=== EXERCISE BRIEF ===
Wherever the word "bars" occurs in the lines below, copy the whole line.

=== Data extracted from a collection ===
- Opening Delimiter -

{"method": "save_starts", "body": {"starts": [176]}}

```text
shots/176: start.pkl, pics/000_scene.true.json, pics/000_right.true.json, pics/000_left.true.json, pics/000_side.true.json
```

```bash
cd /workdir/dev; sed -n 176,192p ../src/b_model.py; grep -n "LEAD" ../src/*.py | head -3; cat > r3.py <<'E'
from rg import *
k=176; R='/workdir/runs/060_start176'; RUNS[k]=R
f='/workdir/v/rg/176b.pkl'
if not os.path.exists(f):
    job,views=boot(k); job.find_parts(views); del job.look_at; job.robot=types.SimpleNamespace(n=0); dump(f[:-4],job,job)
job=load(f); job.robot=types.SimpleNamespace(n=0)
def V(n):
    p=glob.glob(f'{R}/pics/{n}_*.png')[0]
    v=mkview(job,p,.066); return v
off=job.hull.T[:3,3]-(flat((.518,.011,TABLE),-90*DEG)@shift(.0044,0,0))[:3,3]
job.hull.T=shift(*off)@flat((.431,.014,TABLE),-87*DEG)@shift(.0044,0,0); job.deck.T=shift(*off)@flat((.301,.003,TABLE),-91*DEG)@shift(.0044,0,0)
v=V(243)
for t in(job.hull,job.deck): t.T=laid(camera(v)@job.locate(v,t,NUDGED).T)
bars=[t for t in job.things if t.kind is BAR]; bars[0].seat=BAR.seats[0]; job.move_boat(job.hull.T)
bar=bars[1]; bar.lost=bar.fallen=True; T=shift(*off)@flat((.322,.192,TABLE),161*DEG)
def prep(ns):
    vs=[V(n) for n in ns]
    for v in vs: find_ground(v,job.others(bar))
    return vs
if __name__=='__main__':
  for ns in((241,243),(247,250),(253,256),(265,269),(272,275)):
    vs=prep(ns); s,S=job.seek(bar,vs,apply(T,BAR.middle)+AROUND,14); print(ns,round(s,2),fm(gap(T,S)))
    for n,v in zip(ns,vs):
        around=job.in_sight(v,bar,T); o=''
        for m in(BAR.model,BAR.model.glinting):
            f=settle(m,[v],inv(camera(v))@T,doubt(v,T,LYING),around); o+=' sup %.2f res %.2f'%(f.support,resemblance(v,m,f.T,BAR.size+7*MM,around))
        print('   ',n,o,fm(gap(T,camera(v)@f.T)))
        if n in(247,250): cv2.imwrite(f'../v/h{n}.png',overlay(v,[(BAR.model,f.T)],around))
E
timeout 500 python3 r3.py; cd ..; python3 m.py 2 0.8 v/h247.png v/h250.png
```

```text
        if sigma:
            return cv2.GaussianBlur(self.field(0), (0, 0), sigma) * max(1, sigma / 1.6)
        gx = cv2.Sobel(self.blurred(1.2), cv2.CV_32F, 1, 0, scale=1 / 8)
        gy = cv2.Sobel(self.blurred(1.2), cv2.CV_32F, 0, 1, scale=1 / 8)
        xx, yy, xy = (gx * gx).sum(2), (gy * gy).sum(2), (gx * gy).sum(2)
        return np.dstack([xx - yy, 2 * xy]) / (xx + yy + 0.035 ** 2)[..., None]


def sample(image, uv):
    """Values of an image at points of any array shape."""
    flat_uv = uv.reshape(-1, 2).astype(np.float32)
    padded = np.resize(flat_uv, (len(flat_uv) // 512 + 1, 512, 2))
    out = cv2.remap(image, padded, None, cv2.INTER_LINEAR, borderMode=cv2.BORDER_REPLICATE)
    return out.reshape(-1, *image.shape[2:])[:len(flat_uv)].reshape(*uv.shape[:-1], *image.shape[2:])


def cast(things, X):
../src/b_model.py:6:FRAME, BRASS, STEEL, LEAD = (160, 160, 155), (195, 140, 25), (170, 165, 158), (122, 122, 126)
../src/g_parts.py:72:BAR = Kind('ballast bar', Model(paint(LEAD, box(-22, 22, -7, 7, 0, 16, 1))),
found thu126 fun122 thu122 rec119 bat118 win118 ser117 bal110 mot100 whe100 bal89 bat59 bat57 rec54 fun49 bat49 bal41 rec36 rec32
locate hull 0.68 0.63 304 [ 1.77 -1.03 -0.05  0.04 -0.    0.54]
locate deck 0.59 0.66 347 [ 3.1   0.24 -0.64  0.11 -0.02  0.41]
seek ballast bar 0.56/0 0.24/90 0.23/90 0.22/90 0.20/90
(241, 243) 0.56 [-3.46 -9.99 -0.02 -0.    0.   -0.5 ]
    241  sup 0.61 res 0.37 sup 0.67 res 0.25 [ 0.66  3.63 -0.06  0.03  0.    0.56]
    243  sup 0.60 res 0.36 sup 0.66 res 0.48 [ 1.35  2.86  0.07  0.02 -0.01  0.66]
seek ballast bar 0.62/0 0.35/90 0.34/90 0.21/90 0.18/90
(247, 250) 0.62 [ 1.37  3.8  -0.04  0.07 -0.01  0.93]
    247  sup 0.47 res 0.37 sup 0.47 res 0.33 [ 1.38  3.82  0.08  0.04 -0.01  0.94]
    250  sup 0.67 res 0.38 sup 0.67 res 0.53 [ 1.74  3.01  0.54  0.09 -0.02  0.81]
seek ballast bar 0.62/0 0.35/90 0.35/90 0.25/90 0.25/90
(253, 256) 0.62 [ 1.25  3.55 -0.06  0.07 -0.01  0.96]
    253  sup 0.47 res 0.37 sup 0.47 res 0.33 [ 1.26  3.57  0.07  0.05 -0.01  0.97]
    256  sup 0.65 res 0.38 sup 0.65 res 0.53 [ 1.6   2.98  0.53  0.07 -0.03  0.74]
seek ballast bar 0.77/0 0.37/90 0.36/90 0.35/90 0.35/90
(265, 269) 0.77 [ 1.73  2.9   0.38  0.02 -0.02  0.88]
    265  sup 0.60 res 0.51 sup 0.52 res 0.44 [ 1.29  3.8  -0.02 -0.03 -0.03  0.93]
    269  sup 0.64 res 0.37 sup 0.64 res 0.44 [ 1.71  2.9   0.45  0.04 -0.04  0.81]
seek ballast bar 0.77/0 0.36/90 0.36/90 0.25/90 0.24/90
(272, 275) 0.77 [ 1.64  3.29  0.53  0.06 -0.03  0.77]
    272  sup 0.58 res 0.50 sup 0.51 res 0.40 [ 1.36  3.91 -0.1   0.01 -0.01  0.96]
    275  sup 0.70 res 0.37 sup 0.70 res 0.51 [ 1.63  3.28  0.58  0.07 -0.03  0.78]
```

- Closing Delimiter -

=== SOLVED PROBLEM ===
bars=[t for t in job.things if t.kind is BAR]; bars[0].seat=BAR.seats[0]; job.move_boat(job.hull.T)
bar=bars[1]; bar.lost=bar.fallen=True; T=shift(*off)@flat((.322,.192,TABLE),161*DEG)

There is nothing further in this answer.